In big cities, there is always a flavour of the month. A new restaurant opens, and amid a lot of buzz, it’s impossible to get a table. After a while, the fuss dies down, and it’s suddenly a lot easier to get a table. Then there are other restaurants, which aren’t particularly fashionable, but serve good quality food consistently. I’ve got to admit, it’s probably to the latter places that I tend to go to.

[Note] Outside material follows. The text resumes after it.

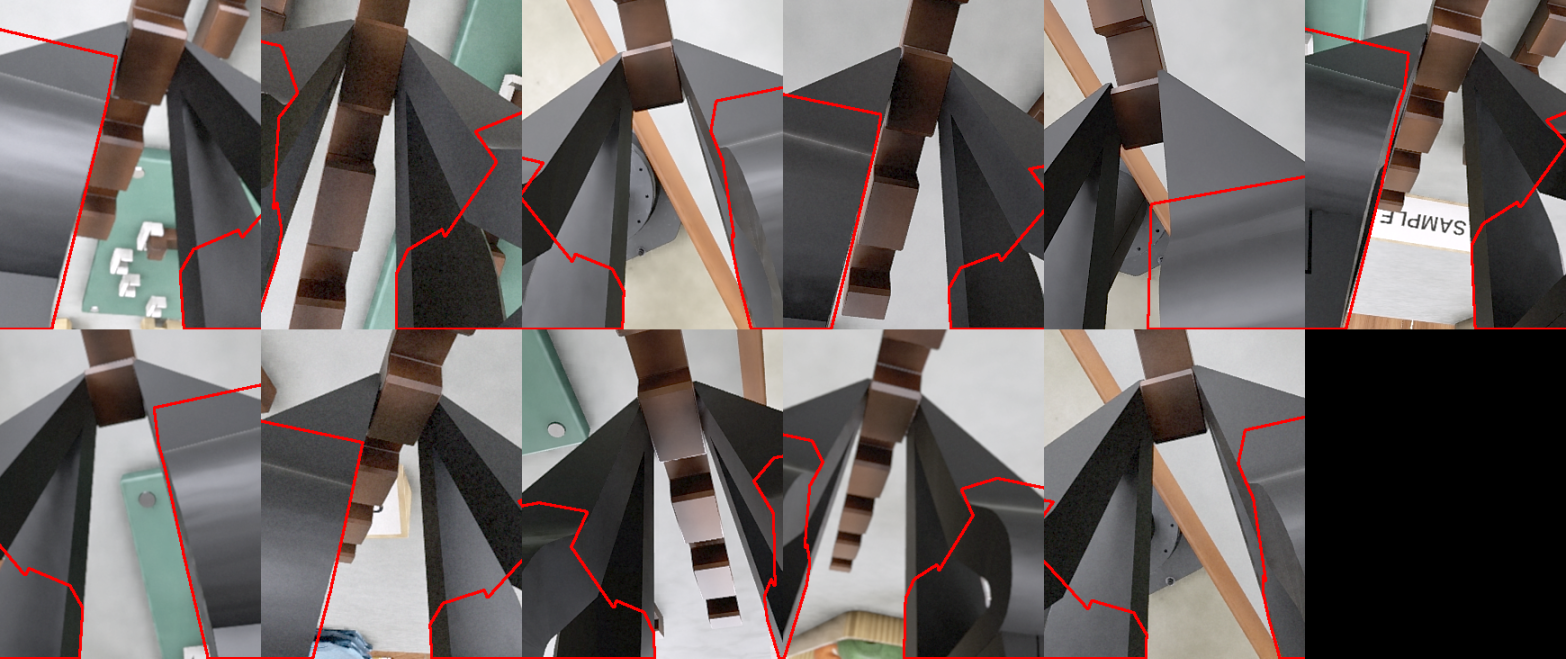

In financial markets, the concept of flavour of the month is also common. This month, the theme that everyone is (unsurprisingly) following is that of inflation and is driving markets. You really don’t need to be scouring CPI data to notice that prices seem to have gone up recently (and what you get has shrunk, including the portions in restaurants). However, data is nevertheless a valuable commodity, to understand where that inflation is concentrated and further more to help us forecast whether or not inflation is “transitory” or not.
If we are a discretionary trader, we might therefore think that the datasets we use in our analysis, should also be thematic, this month inflation, the next month politics etc. By contrast a systematic trader, will try to identify datasets which they will use persistently over time, rather than using their discretion to flip in and out various models repeatedly.
I would argue that the way a discretionary trader should utilise datasets should actually be closer to the way systematic traders use datasets, in a more persistent manner. Of course, there will be periods where certain themes are going to occupy markets and there should be a focus on them for research by discretionary traders. The difficulty is that it takes time onboard datasets from an operational perspective, whether it’s signing contrasts, negotiating etc. (although for more common datasets on aggregators this time will be reduced). However, no matter how you purchase a particular dataset, there’s also additional time necessary to parse, clean, research, model and understand any particular dataset.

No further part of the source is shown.